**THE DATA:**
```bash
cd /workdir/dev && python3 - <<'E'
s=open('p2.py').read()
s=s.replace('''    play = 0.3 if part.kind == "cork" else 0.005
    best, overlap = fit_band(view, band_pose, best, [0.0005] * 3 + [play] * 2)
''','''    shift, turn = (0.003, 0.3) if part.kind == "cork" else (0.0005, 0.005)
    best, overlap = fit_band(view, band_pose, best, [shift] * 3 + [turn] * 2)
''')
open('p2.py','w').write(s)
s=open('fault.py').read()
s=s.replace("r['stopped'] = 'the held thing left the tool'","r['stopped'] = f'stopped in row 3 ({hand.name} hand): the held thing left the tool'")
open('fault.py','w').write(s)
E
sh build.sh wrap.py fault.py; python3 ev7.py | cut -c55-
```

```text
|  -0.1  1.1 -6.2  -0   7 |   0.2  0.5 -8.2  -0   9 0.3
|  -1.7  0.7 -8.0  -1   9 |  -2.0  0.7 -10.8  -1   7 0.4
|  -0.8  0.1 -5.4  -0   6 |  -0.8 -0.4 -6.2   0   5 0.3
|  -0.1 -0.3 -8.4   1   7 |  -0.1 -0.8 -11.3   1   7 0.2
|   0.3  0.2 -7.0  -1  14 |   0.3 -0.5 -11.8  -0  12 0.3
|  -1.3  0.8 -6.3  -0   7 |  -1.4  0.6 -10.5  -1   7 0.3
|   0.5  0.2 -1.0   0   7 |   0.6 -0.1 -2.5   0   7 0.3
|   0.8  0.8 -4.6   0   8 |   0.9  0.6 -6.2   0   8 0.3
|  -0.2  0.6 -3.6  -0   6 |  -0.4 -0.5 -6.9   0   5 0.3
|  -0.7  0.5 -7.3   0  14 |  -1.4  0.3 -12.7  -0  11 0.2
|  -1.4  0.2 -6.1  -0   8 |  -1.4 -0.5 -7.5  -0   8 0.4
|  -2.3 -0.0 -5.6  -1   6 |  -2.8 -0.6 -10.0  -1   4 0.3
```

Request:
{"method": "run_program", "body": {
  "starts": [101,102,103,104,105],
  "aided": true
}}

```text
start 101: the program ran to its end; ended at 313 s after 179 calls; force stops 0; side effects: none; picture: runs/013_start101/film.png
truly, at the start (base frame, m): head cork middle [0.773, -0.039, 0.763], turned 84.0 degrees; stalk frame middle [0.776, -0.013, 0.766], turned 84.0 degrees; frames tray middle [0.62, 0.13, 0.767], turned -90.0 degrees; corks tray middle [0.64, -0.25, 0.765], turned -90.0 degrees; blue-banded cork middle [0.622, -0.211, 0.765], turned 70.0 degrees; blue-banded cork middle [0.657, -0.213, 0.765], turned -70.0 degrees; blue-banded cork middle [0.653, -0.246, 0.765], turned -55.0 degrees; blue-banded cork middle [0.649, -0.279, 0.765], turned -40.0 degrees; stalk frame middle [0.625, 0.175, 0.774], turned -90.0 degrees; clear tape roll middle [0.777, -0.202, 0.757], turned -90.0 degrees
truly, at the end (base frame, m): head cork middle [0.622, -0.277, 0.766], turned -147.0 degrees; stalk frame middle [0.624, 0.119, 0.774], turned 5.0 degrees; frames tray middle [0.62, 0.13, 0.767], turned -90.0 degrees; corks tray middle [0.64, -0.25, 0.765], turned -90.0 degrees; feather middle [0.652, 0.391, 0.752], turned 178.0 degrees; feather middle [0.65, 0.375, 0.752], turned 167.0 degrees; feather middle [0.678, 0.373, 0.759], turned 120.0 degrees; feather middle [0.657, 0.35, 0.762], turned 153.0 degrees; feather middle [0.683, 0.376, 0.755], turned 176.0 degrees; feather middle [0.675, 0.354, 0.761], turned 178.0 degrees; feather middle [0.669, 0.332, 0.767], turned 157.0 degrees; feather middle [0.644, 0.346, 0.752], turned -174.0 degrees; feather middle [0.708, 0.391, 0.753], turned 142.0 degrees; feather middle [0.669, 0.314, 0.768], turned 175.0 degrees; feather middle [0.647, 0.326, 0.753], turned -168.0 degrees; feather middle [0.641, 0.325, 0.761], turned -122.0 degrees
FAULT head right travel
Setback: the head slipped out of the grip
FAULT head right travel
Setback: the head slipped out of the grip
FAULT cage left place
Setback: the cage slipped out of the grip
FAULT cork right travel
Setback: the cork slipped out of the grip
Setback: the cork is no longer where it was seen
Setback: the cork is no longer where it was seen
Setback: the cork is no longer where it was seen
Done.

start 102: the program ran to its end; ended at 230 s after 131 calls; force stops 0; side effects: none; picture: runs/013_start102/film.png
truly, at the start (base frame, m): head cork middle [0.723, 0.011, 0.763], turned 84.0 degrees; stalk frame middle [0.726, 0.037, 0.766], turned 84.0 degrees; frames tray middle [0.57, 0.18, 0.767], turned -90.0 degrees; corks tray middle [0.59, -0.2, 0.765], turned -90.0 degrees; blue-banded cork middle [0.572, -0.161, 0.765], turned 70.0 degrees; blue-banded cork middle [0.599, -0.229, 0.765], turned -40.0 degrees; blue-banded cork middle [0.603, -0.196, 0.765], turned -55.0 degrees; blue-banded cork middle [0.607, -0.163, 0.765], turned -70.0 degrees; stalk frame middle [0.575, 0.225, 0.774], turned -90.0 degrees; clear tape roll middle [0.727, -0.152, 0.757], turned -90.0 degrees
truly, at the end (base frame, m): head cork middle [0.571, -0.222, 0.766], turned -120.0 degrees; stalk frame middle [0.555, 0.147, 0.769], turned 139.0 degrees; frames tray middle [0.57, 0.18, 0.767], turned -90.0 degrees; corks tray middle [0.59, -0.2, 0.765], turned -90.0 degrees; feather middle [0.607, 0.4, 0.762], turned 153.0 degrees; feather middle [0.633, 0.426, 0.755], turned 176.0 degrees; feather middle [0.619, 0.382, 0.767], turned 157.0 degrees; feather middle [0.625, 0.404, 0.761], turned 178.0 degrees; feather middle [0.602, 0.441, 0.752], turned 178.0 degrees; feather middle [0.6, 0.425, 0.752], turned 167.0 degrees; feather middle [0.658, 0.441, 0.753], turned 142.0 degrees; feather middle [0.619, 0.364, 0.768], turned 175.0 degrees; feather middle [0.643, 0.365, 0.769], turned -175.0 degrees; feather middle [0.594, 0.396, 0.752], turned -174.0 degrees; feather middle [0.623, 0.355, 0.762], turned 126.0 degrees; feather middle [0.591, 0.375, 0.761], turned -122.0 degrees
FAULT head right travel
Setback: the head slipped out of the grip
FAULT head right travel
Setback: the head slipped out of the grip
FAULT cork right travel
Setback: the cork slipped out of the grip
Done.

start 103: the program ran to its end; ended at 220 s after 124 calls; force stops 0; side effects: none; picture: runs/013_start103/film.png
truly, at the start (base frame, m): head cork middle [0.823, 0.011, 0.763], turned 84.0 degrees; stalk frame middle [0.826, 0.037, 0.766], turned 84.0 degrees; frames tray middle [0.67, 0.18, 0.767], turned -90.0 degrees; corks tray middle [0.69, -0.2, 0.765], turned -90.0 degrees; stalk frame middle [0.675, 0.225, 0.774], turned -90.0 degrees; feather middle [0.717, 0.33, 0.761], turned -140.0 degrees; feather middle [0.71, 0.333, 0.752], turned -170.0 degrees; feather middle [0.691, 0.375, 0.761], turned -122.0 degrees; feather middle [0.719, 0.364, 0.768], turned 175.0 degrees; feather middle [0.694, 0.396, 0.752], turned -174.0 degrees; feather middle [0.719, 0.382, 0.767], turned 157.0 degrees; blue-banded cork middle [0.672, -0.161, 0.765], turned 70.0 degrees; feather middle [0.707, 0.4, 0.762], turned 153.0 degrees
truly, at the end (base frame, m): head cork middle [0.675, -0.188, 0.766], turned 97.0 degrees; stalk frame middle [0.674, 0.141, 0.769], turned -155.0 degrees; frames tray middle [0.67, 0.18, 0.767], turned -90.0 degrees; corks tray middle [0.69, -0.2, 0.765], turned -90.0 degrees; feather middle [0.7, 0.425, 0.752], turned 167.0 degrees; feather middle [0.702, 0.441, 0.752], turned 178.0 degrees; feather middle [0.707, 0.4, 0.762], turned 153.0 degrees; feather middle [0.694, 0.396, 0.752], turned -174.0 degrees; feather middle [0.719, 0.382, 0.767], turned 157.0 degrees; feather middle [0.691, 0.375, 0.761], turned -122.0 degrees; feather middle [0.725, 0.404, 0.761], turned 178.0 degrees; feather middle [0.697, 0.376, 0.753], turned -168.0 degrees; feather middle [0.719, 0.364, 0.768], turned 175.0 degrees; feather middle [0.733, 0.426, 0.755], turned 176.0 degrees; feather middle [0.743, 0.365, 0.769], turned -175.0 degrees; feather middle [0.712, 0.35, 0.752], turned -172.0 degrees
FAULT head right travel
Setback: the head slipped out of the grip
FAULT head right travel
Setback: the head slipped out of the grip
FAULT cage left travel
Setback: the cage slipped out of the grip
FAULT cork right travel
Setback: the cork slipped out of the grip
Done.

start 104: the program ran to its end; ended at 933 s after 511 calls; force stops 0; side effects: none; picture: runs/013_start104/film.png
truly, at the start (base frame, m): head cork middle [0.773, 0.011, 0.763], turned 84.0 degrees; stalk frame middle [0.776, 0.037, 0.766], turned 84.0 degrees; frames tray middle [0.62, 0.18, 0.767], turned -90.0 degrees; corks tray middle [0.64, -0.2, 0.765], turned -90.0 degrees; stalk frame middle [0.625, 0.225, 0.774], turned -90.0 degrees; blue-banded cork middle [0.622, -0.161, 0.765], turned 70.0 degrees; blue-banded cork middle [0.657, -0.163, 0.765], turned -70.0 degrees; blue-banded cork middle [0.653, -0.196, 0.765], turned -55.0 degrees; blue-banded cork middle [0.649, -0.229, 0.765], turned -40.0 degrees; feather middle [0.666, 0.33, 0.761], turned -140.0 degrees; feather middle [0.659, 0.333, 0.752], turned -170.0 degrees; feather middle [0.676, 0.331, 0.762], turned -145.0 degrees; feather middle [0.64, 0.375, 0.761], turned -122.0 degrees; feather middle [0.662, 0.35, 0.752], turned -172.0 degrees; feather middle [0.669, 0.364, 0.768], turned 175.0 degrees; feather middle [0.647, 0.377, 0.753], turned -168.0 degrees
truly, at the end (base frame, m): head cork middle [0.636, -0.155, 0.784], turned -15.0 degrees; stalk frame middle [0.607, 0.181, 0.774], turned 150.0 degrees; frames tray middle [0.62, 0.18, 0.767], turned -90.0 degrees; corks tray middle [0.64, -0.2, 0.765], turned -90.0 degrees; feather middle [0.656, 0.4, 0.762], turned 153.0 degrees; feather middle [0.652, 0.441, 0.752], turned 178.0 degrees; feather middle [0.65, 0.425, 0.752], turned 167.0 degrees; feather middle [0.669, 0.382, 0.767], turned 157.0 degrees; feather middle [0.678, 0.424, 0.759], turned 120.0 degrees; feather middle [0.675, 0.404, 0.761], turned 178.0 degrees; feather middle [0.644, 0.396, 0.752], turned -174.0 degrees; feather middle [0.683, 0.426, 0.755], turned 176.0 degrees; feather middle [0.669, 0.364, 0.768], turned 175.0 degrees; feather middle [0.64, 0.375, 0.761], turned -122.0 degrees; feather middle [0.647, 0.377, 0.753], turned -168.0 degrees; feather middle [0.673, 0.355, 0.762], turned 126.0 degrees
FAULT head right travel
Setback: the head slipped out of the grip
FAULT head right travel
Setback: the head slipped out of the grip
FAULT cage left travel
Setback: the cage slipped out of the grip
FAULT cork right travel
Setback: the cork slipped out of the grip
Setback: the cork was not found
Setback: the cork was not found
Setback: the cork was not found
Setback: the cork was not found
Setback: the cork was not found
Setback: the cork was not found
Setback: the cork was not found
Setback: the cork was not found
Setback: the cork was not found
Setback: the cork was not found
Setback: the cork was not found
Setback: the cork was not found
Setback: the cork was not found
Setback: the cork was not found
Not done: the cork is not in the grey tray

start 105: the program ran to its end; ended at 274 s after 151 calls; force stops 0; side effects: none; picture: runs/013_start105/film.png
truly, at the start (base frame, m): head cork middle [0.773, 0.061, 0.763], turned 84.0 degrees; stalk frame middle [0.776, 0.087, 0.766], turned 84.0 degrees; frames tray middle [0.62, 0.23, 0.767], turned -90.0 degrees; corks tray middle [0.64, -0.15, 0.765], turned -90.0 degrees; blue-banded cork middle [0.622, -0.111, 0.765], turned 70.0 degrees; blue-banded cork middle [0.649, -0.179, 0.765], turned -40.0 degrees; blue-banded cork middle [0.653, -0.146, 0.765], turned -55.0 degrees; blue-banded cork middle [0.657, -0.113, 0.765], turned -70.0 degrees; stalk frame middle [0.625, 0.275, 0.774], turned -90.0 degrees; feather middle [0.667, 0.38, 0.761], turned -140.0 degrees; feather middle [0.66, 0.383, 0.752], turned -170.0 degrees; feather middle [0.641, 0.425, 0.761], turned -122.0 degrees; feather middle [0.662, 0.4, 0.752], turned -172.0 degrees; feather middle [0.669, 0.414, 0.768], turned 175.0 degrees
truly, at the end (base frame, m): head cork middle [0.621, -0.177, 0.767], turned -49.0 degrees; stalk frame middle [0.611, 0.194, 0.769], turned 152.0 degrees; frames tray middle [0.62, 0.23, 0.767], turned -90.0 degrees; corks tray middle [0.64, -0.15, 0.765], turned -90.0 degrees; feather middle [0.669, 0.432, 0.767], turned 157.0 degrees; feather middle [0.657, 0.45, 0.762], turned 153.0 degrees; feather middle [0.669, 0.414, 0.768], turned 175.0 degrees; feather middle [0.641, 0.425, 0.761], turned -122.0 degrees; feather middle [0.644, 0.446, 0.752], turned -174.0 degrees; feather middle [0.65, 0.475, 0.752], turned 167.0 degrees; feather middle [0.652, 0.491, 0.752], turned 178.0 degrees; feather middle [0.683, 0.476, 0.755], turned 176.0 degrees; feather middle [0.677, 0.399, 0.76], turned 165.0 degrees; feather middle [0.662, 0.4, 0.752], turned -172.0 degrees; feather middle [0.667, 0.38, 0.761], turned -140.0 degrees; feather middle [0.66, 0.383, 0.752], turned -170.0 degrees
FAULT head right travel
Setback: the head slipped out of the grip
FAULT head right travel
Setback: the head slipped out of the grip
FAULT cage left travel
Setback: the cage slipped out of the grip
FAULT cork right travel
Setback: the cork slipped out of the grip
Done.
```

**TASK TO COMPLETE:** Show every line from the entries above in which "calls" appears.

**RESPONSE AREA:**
start 101: the program ran to its end; ended at 313 s after 179 calls; force stops 0; side effects: none; picture: runs/013_start101/film.png
start 102: the program ran to its end; ended at 230 s after 131 calls; force stops 0; side effects: none; picture: runs/013_start102/film.png
start 103: the program ran to its end; ended at 220 s after 124 calls; force stops 0; side effects: none; picture: runs/013_start103/film.png
start 104: the program ran to its end; ended at 933 s after 511 calls; force stops 0; side effects: none; picture: runs/013_start104/film.png
start 105: the program ran to its end; ended at 274 s after 151 calls; force stops 0; side effects: none; picture: runs/013_start105/film.png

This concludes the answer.